While some of Tulane’s biggest academic recruiting areas are the Northeast, Pacific Coast and Midwest, there are only five players on the current football roster from outside of the Southeast. Though a dramatic shift in recruiting tactics would require investing significant resources, there is a bevy of talent spread across regions where Tulane has brand recognition.

The athletic department, and the football team especially, need to capitalize on that opportunity.

The Southeastern states currently have 40 percent of the top 100 potential college recruits, with 91 percent of that subsection of recruits staying in the South for college. Tulane football certainly knows how deeply-concentrated the talent is in the Deep South, as the vast majority of the current football players on the Green Wave roster are from Louisiana, Florida or Texas. The issue lies with competition.

Many of the strongest college football programs in the nation are located in the Deep South. That means Tulane’s recruiting strategy requires direct competition with the best programs in the nation, sacrificing potential recruiting success for convenience and accessibility.

By contrast, more than 13 percent of Tulane’s overall student body is from the Pacific Coast, and close to the same percent of Division I football recruits are from the region. Yet there is only one player on the current football roster from the Pacific Coast.

Similarly, roughly 11 percent of the Tulane student body is from the Midwest, and a nearly similar percentage of Division I recruits are from that region.
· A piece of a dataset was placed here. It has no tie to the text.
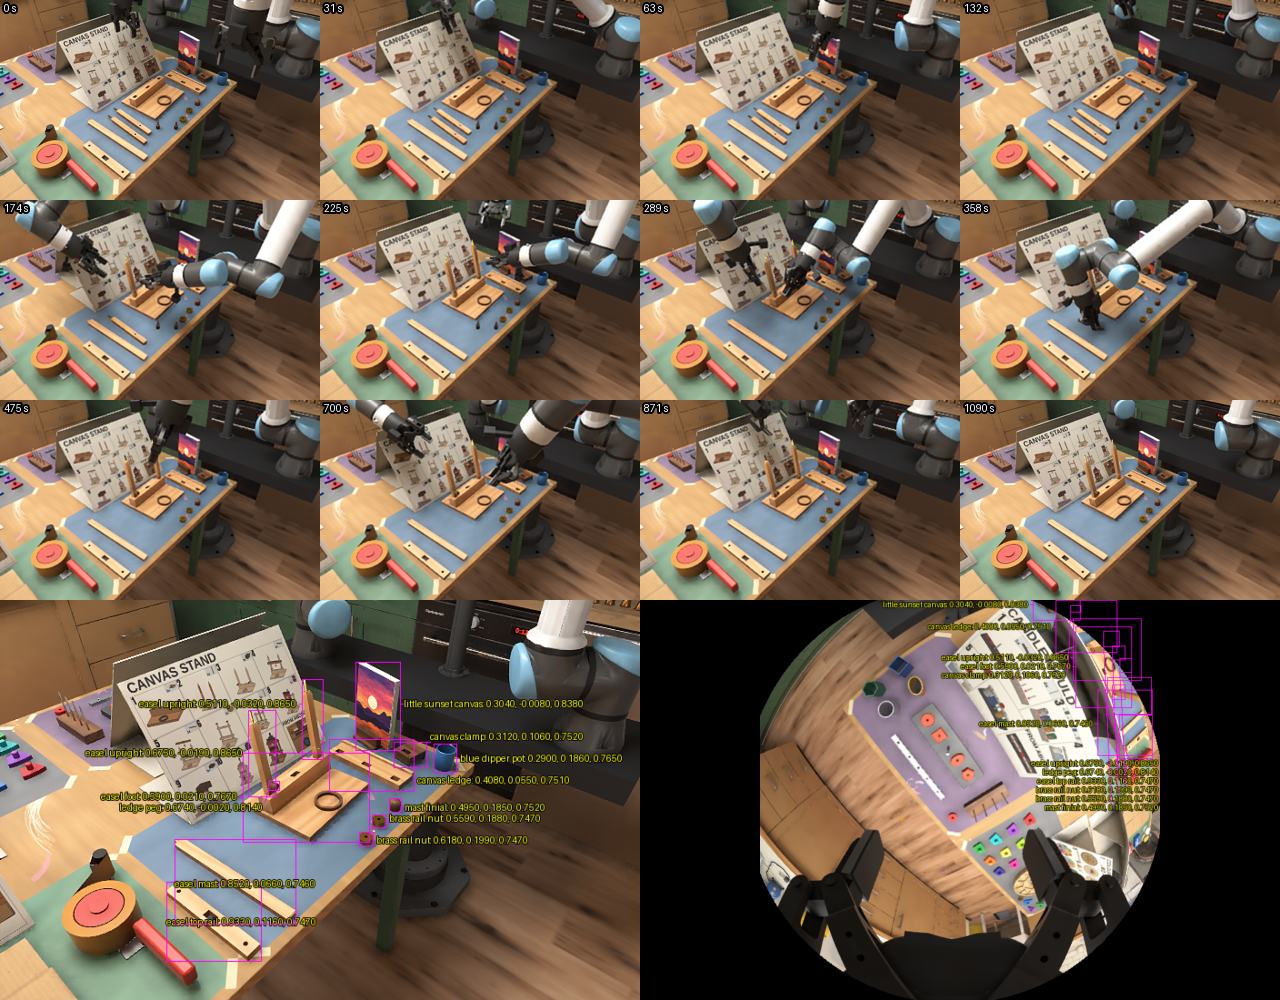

Again, there is one player on the roster from the region.

While only nine percent of potential recruits from the Southeast leave the region, 23 percent from the Midwest and 20 percent from the West leave to go elsewhere in the country when make their college choices.

Going forward, Tulane football needs to capitalize on the willingness of recruits to leave their home region and lesser recruiting competition elsewhere in the country by going for areas where Tulane is already a well-known academic brand.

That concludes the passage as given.